New Zealand recorded a trade deficit of NZ$1.19 billion in August, a noticeable increase from the NZ$578 million shortfall in July. Over the past 12 months, the rolling deficit decreased to NZ$2.99 billion, compared to NZ$3.94 billion previously.
Exports declined to NZ$5.94 billion, down from NZ$6.71 billion in July. Meanwhile, imports saw a slight decrease, totalling NZ$7.12 billion, compared to NZ$7.28 billion in the previous month.
Trade Deficit Implications
The widening monthly trade deficit is a clear near-term negative for the New Zealand dollar. The sharp fall in exports is the most concerning part of this data, suggesting global demand for our goods is weakening. We see this as a reason to anticipate downward pressure on the currency against major trading partners like the US dollar.

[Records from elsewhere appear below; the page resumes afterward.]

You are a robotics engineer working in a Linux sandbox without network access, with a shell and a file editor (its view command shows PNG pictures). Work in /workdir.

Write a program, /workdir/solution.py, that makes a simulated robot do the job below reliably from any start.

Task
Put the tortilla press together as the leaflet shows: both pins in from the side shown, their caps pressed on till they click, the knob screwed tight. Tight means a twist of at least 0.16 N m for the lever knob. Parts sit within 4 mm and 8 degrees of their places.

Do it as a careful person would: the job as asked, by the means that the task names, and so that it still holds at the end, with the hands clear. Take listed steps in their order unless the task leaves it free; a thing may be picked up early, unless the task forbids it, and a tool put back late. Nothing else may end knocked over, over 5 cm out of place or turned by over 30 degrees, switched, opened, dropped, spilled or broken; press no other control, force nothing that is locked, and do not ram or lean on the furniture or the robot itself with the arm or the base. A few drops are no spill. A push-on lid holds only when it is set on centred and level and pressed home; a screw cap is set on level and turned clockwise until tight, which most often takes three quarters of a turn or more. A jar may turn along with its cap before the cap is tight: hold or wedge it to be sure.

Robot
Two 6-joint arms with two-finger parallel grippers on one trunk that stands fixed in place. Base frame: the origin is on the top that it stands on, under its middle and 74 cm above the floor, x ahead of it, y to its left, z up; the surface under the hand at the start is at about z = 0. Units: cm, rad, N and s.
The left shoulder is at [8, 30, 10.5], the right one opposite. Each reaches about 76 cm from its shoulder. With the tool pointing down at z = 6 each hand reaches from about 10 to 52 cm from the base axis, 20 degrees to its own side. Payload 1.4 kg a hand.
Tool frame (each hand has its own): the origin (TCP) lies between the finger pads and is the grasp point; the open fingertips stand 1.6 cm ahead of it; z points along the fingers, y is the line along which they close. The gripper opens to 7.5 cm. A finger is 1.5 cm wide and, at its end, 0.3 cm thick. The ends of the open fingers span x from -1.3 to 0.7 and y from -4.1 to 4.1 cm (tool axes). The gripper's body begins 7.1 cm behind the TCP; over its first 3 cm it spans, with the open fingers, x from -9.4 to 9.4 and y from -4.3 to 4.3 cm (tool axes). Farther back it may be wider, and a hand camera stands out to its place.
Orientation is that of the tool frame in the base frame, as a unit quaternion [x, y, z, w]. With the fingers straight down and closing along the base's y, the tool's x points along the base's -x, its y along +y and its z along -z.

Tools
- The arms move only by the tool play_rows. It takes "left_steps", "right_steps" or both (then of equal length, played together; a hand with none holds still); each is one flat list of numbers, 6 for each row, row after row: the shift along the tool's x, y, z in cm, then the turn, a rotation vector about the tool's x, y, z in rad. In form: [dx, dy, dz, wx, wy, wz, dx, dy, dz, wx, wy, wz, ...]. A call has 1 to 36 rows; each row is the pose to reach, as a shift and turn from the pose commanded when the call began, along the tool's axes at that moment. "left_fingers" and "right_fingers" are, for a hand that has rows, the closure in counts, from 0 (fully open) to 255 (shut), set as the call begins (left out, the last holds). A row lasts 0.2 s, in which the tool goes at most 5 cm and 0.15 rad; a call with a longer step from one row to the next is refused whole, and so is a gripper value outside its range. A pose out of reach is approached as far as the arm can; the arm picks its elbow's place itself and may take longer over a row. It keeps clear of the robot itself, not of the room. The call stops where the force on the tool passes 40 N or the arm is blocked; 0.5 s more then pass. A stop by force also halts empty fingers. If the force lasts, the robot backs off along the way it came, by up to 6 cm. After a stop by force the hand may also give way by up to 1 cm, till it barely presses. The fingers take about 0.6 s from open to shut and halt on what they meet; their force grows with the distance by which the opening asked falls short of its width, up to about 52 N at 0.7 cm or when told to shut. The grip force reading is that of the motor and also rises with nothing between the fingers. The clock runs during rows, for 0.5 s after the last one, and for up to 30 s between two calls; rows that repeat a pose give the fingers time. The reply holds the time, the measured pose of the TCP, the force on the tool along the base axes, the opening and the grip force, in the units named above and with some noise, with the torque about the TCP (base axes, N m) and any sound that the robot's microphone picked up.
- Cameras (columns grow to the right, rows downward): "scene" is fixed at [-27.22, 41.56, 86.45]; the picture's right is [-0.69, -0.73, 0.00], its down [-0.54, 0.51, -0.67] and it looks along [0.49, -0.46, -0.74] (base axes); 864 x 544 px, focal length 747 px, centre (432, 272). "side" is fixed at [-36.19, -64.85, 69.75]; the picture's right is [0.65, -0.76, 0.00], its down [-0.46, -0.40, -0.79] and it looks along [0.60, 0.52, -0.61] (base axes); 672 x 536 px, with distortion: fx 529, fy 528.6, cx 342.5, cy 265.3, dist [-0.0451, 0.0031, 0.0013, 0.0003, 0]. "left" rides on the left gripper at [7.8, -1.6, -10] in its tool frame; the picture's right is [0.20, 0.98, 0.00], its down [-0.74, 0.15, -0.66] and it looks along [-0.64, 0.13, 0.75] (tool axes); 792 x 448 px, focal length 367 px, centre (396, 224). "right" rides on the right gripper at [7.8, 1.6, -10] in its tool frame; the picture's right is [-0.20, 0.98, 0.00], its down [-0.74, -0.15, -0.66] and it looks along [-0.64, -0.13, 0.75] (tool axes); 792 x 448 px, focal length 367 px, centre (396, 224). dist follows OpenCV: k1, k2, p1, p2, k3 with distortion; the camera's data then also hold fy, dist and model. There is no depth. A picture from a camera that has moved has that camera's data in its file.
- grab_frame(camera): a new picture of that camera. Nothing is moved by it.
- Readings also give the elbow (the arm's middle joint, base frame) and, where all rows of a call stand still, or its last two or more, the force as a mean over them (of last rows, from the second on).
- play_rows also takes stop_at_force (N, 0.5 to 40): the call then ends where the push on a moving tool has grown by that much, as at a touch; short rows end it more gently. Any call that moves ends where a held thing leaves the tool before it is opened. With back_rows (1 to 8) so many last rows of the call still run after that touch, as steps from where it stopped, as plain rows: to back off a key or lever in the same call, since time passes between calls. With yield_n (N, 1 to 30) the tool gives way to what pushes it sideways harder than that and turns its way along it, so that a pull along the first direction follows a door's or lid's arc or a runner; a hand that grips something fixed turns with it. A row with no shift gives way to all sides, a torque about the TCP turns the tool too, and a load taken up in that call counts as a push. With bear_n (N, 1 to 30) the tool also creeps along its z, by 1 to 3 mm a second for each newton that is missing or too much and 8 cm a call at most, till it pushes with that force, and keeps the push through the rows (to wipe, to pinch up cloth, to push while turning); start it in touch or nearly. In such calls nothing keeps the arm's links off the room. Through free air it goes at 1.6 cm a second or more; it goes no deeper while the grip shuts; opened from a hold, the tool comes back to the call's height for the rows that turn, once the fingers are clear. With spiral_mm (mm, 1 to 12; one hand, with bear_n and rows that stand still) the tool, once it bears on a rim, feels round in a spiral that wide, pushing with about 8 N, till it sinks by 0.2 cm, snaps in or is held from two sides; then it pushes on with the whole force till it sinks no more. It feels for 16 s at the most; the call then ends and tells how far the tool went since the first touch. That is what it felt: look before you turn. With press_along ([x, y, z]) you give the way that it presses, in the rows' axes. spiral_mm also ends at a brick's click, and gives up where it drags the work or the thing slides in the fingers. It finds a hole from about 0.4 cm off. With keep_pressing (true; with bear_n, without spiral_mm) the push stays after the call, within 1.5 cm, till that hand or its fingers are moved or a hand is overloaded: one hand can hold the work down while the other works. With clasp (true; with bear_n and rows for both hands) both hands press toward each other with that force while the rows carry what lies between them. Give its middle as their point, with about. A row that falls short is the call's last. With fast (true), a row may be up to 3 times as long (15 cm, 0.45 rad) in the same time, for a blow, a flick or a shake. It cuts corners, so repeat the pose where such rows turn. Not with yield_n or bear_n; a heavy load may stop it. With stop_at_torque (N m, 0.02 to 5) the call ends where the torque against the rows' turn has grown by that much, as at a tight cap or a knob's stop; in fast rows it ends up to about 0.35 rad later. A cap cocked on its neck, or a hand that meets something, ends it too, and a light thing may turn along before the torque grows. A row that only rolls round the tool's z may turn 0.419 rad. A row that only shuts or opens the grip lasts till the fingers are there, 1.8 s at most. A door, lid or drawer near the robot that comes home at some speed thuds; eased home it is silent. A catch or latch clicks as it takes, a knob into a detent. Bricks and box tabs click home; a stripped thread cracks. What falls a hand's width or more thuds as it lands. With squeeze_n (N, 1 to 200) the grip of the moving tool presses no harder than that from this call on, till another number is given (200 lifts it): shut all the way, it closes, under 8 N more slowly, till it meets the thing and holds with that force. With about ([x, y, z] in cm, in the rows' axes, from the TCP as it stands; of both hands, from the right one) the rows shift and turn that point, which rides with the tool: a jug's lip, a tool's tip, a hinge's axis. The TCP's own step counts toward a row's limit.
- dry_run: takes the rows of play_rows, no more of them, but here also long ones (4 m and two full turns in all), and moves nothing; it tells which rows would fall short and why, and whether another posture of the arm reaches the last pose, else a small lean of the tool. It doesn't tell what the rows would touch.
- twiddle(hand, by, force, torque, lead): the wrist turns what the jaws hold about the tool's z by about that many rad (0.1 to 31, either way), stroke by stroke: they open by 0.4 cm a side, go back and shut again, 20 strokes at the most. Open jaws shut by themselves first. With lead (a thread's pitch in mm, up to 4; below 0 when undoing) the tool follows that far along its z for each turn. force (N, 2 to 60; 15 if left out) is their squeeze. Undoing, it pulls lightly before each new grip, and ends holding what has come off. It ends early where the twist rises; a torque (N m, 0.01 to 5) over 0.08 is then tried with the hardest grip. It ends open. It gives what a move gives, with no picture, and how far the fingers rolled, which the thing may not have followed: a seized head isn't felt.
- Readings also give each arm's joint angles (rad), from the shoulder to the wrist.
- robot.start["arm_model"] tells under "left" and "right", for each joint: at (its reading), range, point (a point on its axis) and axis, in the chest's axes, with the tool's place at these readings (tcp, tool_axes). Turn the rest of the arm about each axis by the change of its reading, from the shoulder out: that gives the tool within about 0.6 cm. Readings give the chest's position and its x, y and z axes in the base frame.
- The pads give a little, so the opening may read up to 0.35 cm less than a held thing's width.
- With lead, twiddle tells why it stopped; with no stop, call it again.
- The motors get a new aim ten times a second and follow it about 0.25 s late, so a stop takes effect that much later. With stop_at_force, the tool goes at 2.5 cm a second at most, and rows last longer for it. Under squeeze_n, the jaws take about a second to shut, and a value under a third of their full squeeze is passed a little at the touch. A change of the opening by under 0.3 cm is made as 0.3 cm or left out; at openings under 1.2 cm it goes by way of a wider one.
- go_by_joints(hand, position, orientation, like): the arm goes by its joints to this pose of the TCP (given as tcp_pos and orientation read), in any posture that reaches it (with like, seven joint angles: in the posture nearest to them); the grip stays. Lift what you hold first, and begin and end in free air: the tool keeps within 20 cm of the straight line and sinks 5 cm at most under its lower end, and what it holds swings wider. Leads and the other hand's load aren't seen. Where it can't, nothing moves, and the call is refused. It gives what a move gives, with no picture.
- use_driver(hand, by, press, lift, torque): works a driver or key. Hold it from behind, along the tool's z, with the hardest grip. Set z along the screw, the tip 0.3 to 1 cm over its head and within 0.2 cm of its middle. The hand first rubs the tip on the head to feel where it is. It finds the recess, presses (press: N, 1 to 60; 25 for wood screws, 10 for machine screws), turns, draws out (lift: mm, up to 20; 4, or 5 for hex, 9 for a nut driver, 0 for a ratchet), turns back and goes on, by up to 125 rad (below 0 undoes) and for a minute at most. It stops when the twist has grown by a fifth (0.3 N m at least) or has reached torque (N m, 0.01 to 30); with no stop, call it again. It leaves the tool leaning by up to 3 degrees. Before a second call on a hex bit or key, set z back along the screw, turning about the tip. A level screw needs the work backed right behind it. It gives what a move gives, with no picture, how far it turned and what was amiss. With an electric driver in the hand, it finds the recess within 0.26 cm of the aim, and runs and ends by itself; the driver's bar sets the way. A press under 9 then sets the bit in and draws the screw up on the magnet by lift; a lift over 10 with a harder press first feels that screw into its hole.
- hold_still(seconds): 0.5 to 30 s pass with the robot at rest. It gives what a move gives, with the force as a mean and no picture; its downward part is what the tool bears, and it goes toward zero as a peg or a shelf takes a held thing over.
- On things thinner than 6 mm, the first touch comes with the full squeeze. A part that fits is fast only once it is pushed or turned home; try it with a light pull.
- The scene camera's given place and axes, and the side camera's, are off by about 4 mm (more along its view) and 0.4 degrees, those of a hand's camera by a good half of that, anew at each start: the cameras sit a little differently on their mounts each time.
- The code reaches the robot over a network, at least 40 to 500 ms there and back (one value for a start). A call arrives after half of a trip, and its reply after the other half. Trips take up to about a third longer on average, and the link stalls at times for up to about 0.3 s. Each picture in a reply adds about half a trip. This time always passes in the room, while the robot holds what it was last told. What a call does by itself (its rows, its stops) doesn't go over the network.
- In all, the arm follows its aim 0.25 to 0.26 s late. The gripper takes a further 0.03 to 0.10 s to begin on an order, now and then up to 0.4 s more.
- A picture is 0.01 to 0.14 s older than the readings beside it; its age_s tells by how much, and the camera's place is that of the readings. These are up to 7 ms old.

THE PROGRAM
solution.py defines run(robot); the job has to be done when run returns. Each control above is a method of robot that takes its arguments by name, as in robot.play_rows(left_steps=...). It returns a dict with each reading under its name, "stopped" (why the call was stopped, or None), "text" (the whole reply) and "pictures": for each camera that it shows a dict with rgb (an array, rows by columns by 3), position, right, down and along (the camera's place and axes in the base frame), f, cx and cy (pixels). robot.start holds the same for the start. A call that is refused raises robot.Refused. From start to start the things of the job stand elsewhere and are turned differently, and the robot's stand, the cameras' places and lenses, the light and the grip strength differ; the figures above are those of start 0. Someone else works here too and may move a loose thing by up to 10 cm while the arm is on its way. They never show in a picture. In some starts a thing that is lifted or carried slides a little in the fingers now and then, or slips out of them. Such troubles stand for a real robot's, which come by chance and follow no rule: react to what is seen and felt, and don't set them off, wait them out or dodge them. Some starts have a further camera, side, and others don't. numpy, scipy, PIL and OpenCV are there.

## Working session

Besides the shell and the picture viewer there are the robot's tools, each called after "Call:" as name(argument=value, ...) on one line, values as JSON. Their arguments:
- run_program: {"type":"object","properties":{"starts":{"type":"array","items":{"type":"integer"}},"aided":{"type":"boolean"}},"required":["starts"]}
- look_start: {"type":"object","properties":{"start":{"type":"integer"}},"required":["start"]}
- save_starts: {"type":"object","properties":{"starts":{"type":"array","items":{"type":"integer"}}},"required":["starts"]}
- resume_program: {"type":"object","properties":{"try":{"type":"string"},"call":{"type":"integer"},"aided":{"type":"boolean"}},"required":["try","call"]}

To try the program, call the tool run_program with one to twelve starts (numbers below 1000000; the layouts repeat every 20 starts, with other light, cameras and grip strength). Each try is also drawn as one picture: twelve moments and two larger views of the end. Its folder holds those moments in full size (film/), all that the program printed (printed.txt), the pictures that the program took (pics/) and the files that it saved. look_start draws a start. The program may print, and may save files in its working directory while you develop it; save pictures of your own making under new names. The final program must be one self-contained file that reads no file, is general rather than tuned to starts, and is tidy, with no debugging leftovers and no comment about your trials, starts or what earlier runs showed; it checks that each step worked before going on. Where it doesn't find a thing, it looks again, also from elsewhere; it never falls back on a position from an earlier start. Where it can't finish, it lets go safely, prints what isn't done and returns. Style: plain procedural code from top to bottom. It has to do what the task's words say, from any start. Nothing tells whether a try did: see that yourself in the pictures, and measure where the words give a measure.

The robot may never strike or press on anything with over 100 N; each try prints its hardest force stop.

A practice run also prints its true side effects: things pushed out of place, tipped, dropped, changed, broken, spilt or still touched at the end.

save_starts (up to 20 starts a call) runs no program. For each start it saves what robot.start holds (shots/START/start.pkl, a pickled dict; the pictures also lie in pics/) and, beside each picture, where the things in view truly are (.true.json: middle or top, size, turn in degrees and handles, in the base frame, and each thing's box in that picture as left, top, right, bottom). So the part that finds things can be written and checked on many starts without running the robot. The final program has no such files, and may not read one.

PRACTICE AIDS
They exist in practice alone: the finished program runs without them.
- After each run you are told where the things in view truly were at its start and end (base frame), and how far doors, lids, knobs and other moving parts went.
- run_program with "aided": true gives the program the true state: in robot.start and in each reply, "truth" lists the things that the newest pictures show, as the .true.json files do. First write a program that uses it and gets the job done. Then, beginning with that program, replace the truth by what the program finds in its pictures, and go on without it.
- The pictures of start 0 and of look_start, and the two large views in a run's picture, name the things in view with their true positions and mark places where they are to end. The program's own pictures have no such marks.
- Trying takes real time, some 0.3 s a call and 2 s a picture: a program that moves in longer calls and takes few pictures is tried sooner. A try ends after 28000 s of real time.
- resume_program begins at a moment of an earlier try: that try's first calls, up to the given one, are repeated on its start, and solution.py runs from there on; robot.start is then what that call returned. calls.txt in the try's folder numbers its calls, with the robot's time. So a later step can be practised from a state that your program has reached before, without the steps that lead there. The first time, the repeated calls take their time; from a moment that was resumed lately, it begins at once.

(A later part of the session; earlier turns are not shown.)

This export weakness aligns with recent data showing a continued slowdown in China, New Zealand’s primary export market. Manufacturing PMI data out of China for August 2025 dipped back into contraction territory at 49.8, curbing appetite for the raw materials we supply. Looking back at similar periods in 2022, a slowdown in China was a strong headwind for the NZD.
The slight dip in imports also suggests that domestic demand inside New Zealand may be cooling off. This reduces the pressure on the Reserve Bank of New Zealand to pursue further interest rate hikes, a factor that has supported the currency over the past year. We believe the market will now further push back expectations for any tightening, removing a key pillar of NZD strength.
Trading Strategies for NZD
For traders, this environment favors strategies that profit from a falling or range-bound NZD. We think buying put options on the NZD/USD is a straightforward way to position for a potential decline while limiting risk. One-month implied volatility has recently increased to 9.8%, indicating that the market is already pricing in more chop, but this is still moderate by historical standards.
The narrowing annual deficit, however, cautions against overly aggressive bearish bets. This longer-term improvement shows some resilience that could prevent a dramatic currency collapse. A bear put spread, which profits from a moderate fall in the NZD while capping potential losses and lowering entry cost, could be a more prudent approach than selling futures outright.